Breathing during sleep should be simple. Breathe in, breathe out – slow, deep and rhythmic. But for some people, it gets interrupted, jolting them out of deep sleep. And when this happens repeatedly throughout the night, the result can be restless sleep, daytime fatigue, irritated partners and potentially more serious long term health complications.
This is a common sleep disorder called obstructive sleep apnoea. For people with this condition, the upper airway becomes narrowed or blocked during the night, making it difficult to take a breath.
Your breathing can briefly pause (usually for between ten seconds and one minute), until the brain registers the drop in oxygen and prompts you to wake slightly. This may cause snoring or gasping. After a few seconds, you start breathing normally again and drift back to sleep. Depending on the severity, this can happen a few times, or up to hundreds of times each night.
Sleep apnoea can affect anyone at any age, including children. However, it is more common in males, people who are middle-aged or over, people who are overweight or obese, and those who have a family history.
What are the signs?
Sometimes people with sleep apnoea may wake up gasping or choking throughout the night – but it’s not always so obvious. Often, it’s someone else who notices that your breathing stops during the night.

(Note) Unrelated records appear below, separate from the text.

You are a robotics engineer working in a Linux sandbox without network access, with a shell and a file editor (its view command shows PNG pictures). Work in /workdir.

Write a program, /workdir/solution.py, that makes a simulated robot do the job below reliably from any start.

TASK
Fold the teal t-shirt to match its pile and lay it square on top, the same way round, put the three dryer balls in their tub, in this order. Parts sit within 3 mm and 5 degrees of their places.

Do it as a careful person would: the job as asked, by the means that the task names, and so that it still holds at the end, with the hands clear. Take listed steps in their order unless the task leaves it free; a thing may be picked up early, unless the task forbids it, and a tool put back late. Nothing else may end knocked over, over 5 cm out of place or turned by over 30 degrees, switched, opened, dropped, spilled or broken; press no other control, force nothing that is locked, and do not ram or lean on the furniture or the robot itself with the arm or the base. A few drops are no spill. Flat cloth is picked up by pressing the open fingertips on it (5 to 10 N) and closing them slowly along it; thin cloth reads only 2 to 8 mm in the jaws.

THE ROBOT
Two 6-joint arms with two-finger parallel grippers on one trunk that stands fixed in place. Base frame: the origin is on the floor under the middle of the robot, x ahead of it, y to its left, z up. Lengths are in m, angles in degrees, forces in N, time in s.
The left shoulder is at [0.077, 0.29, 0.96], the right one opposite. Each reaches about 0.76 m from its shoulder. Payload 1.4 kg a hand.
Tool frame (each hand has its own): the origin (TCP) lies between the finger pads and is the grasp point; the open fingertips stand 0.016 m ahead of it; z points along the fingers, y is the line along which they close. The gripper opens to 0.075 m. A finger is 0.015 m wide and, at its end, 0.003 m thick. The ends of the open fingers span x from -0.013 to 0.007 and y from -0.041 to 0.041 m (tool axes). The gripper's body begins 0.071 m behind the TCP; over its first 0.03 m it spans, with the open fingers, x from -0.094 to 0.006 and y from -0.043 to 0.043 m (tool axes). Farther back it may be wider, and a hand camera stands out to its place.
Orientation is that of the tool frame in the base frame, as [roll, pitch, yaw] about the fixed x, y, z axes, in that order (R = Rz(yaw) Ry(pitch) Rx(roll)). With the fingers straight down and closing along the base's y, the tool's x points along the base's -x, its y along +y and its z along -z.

Some other signs include snoring, tossing and turning, waking feeling unrefreshed and struggling to stay awake during the day.
What causes sleep apnoea?
Being overweight is one of the most common contributing factors. This is because fatty tissue can cause the throat to narrow, and a larger waistline can make it more difficult to breathe at night.
A few other things that can contribute to sleep apnoea include:
- Alcohol consumption
- Nasal congestion and obstruction
- Having a naturally narrow throat or nasal passages
- Large tonsils, especially in children
- Some medications, including sleeping tablets
How is it diagnosed?
If you suspect you might have sleep apnoea, see your GP for an assessment of your symptoms. Your GP may refer you for an overnight sleep study, either at home or in a specialised sleep clinic.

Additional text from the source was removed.